Find the matrix $A$ of the orthogonal projection onto the line spanned by the vector $v$ 
Let $V$ be the plane with equation $x_1 + 4x_2 + 2x_3 = 0$ in $\mathbb{R}^3$.
Find the matrix $A$ of the orthogonal projection onto the line spanned by the vector $v = \begin{bmatrix} -12 \\ 4 \\ -2 \end{bmatrix}$ with respect to the basis $\left\{ \begin{bmatrix} -4 \\ 1 \\ 0 \end{bmatrix}, \begin{bmatrix} -2 \\ 0 \\ 1 \end{bmatrix} \right\}$.

I was told that nothing needs to be converted until the end. No change of basis, nothing, until the end, at which point I am supposed to have a 3×2 matrix.
I was thinking I need to use $P = X (X^T X)^{-1} X^T$ equation to get the projection matrix, but everything I have tried has failed. I never once got a 3×2 matrix. The closest I got to a 3×2 matrix was a 3×1 matrix, when I just multiplied $PY$. Isn't $B = Y$ and $v = Y$?
 A: I'm assuming the projection is from $V$ to $V$, so that we can enter in a $2 \times 2$ matrix.
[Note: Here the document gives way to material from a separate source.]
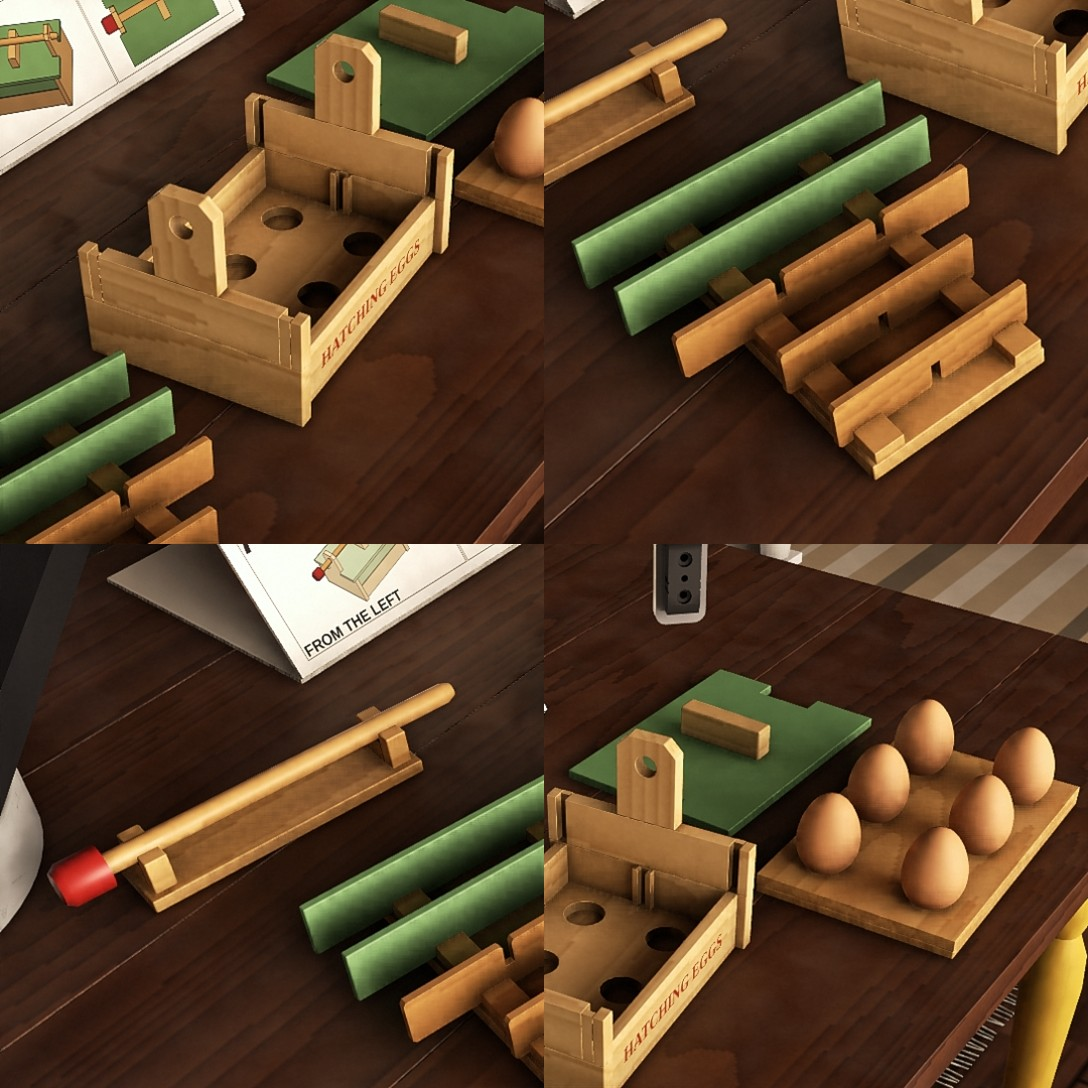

First, write out the formula for orthogonal projection:
$$\mathrm{proj}_v(x) = \frac{v \cdot x}{v \cdot v} v$$
Next, transform the basis vectors:
$$\mathrm{proj}_v(-4, 1, 0) = \frac{(-12, 4, -2) \cdot (-4, 1, 0)}{(-12, 4, -2) \cdot (-12, 4, -2)} (-12, 4, -2) = \frac{13}{41} (-12, 4, -2)$$
You can do the other one. Then, write these transformed basis vectors as coordinates of the basis. We can compute the coordinates of the first transformed vector by row-reducing the augmented matrix (the third column is augmented):
$$\left(\begin{matrix}-4 & -2 & -\frac{156}{41} \\ 1 & 0 & \frac{52}{41} \\ 0 & 1 & -\frac{26}{41} \end{matrix}\right).$$
This row reduces to:
$$\left(\begin{matrix}1 & 0 & \frac{52}{41} \\ 0 & 1 & -\frac{26}{41} \\ 0 & 0 & 0 \end{matrix}\right).$$
Thus, we have:
$$\mathrm{proj}_v(-4, 1, 0) = \frac{13}{41} (-12, 4, -2) = \frac{52}{41}(-4, 1, 0) - \frac{26}{41}(-2, 0, 1).$$
Therefore, the first column vector of the matrix is:
$$\left(\begin{matrix}\frac{52}{41} \\ \frac{-26}{41}\end{matrix}\right).$$
Now do the same for the other vector, and you are done!